Other deities, who had previously been associated with national destiny (e.g., Zeus, Yahweh, and Isis), were raised to the status of transcendent, supreme deities whose power and ontological status (relating to being or existence) far surpassed the other gods,...


hese techniques for achieving ascent or a divine epiphany make up the bulk of the material that has usually been termed magical, theurgic (referring to the art of persuading a god to reveal himself and grant salvation, healing, and other requests), or astrological and that represents the characteristic expression of Hellenistic religiosity.


Rather than an expression of the alternation of life and death, of fertility and sterility, and a celebration of the promise of renewal for the land and the people, the seasonal drama was homologized to a soteriology (salvation concept) concerning the destiny, fortune, and salvation of the individual after death. The collective agricultural rite became a mystery, a salvific experience reserved for the elect (such as the Greek mystery religion of Eleusis). Other traditions even more radically reinterpreted the ancient figures. The cosmic or seasonal drama was interiorized to refer to the divine soul within man that must be liberated. -"

If one read this article before Christianity you could literally predict how the religion would emerge if you combine these ideas with OT theology. This is exactly what Mark did, using Paul, the OT and a few other sources.

So older versions of agricultural cycles were replaced with salvation of the soul and getting into Heaven. Christianity is one big Hellenized religion.
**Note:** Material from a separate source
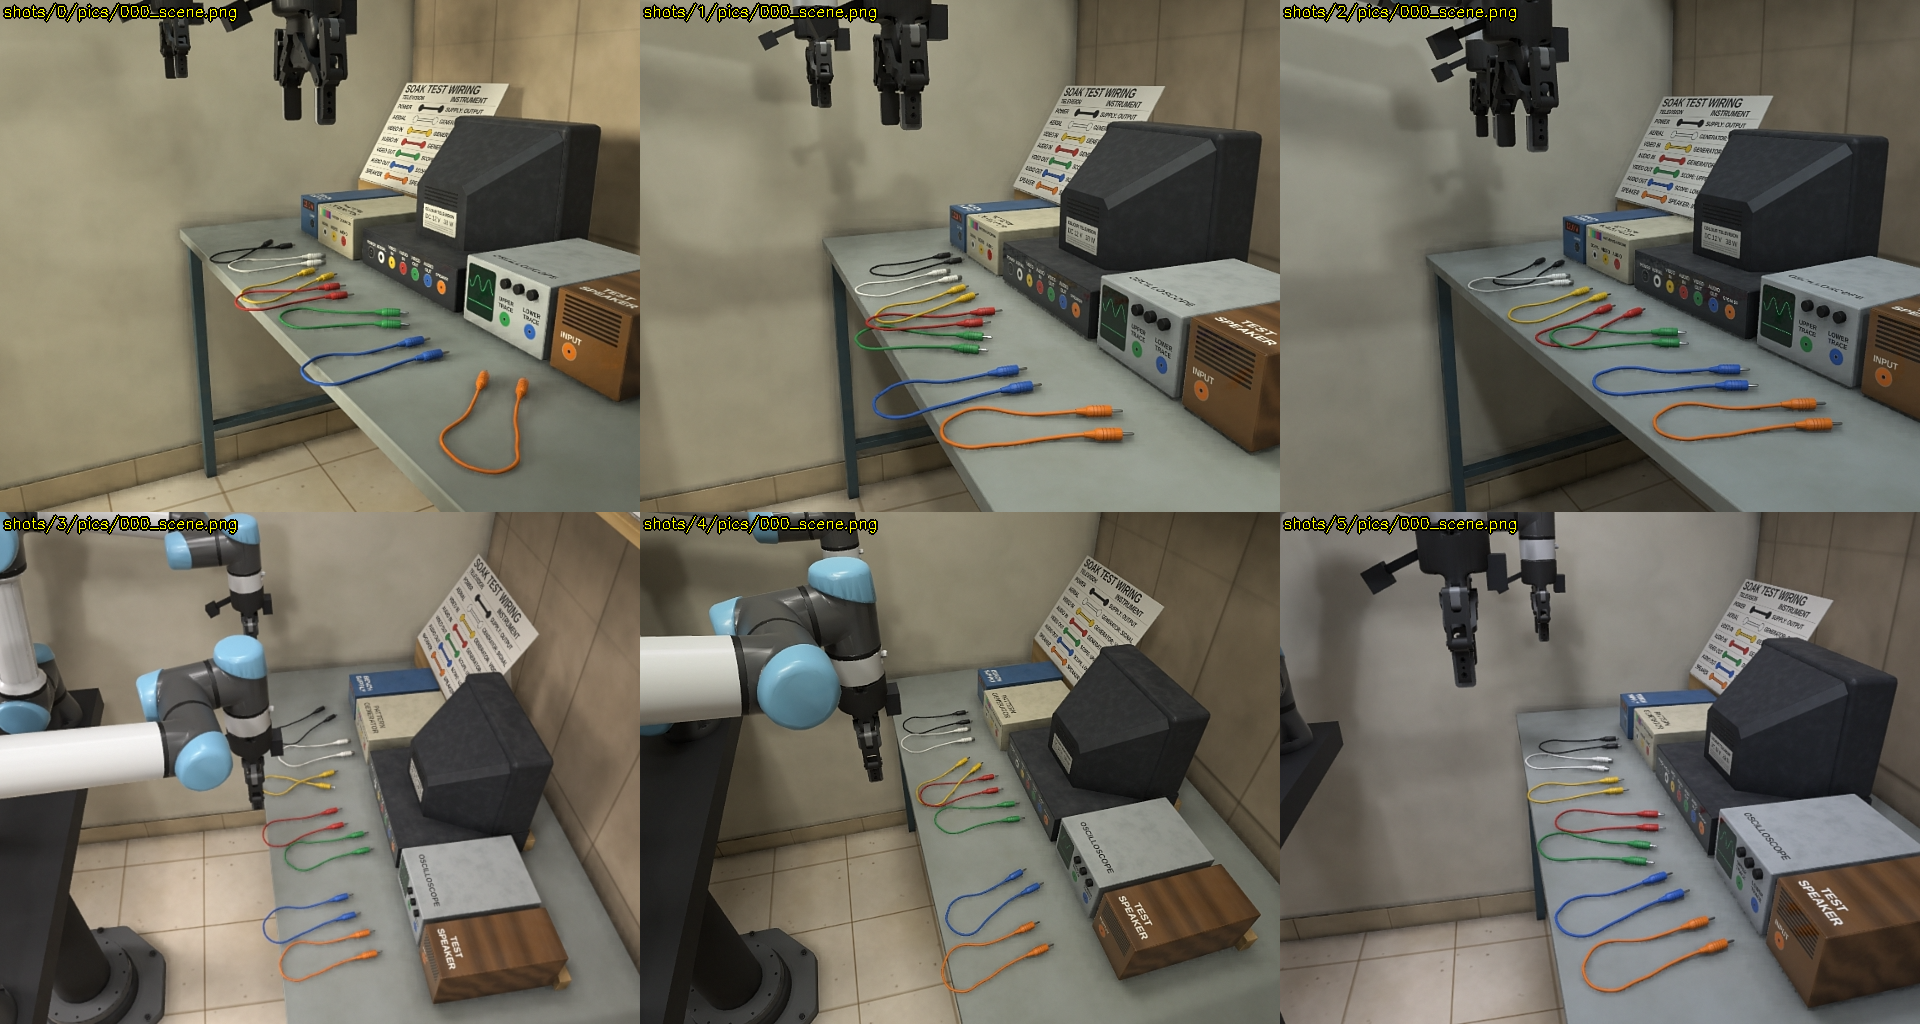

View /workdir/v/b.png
Prior to Hellenism people were not religious to get into an afterlife. That wasn't a thing. People didn't go to church, they just participated in cultic acts to gain favors like good weather. There was a popular saying that translated into something like "Before I was here I didn't care, now I am here, after I am gone I won't care anymore"
There is a lecture by Bart Ehrman that explains this in detail I can link to. So these are in fact Greek ideas blended into other religions. Savior demigods and afterlife entry are Greek myths.
 

muhammad_isa

Veteran Member
Jesus is a Hellenistic creation? dying/rising savior demigods are from Hellenism? They undergo a passion, defeat death, get followers into an afterlife, that is a part of Hellenism..
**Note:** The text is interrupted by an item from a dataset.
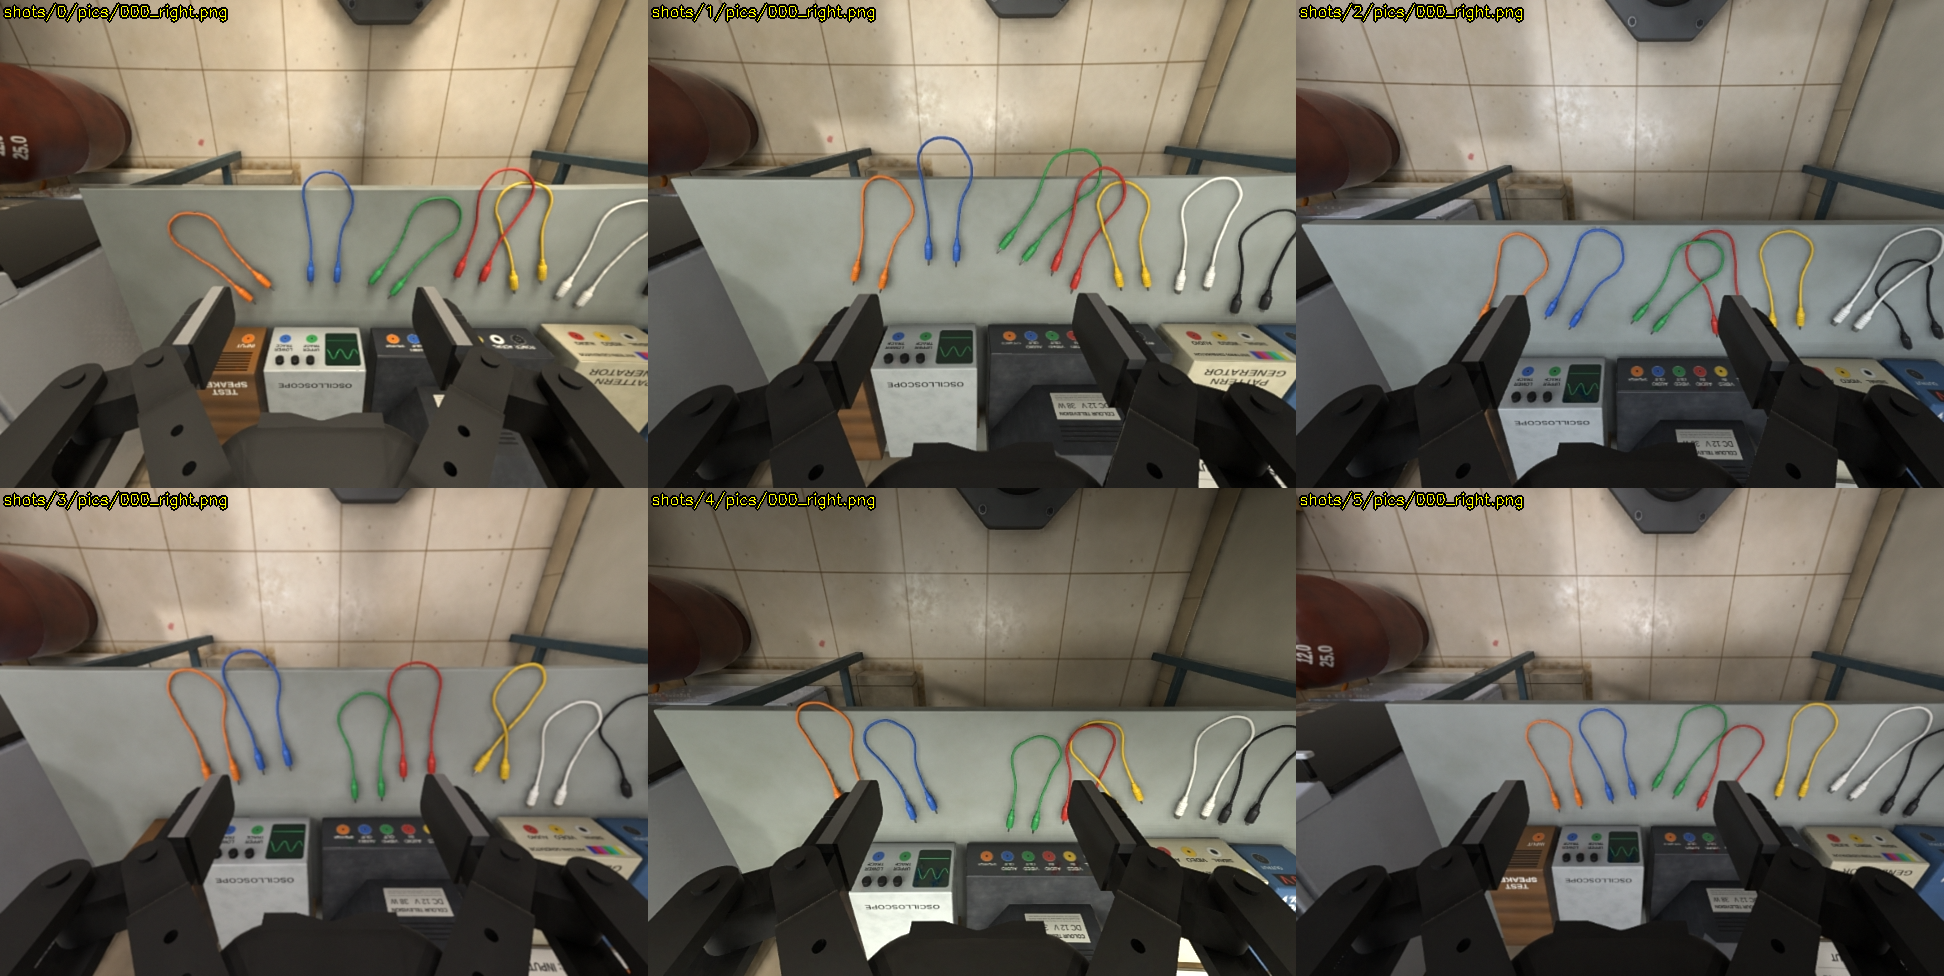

Ah, you are referring to orthodox Christianity, and not "Jesus".
I would agree with you re dying/rising savior demigods..
..but not regards an afterlife.

Christian scholarship has enough evidence to say that Daniel was written in the 2nd century BC and the story claims to take place in 6BC. It's fiction?

..doesn't answer my question..
Who was Daniel, and when was he SUPPOSED to have lived?
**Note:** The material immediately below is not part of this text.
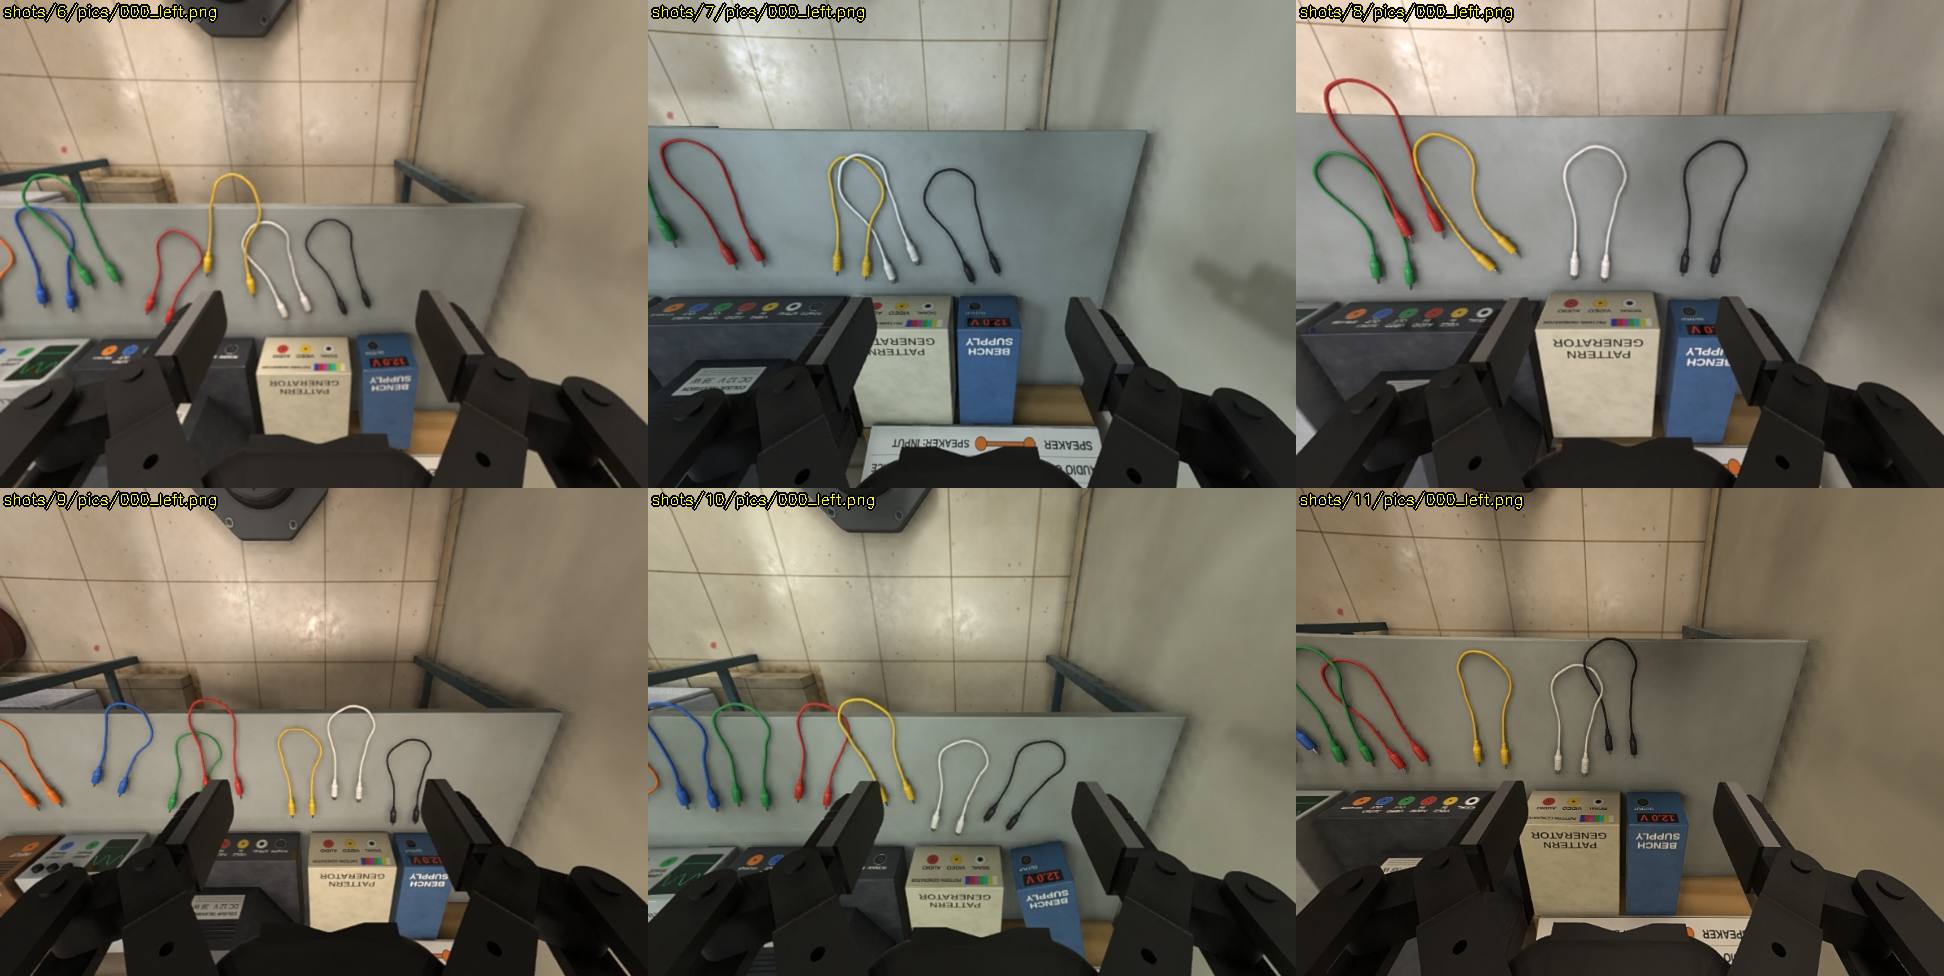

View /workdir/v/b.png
This is a very important book, it swept away the accumulated dust of centuries and opened up a new, realistic, understanding of the past it described, an understanding that has thoroughly replaced the anachronism of the 'general claim' referred to in the opening line of the review"

..important to you, but not me. :D
It offers little in the way of spiritual guidance.
I much prefer the Bible !

As I say, you can't prove Moses did not exist.
I am 100% sure of that .. because he DID exist, imo :D
 

muhammad_isa

Veteran Member
Prior to Hellenism people were not religious to get into an afterlife. That wasn't a thing. People didn't go to church, they just participated in cultic acts to gain favors like good weather. There was a popular saying that translated into something like "Before I was here I didn't care, now I am here, after I am gone I won't care anymore"
There is a lecture by Bart Ehrman that explains this in detail I can link to. So these are in fact Greek ideas blended into other religions. Savior demigods and afterlife entry are Greek myths.

Right .. Bart Erhman is an expert in Christian texts, and early Christianity.
I agree with what you say here to a large extent.
However .. you are making assumptions about ancient history, and extrapolating your atheistic beliefs to include the many centuries BEFORE early Christianity..
..much like your claims of non-existent prophets in the OT etc.

What is the title of the OP? CHOICE?

I make my choice, and you make yours.
Take care not to confuse "evidence" with your presuppositions.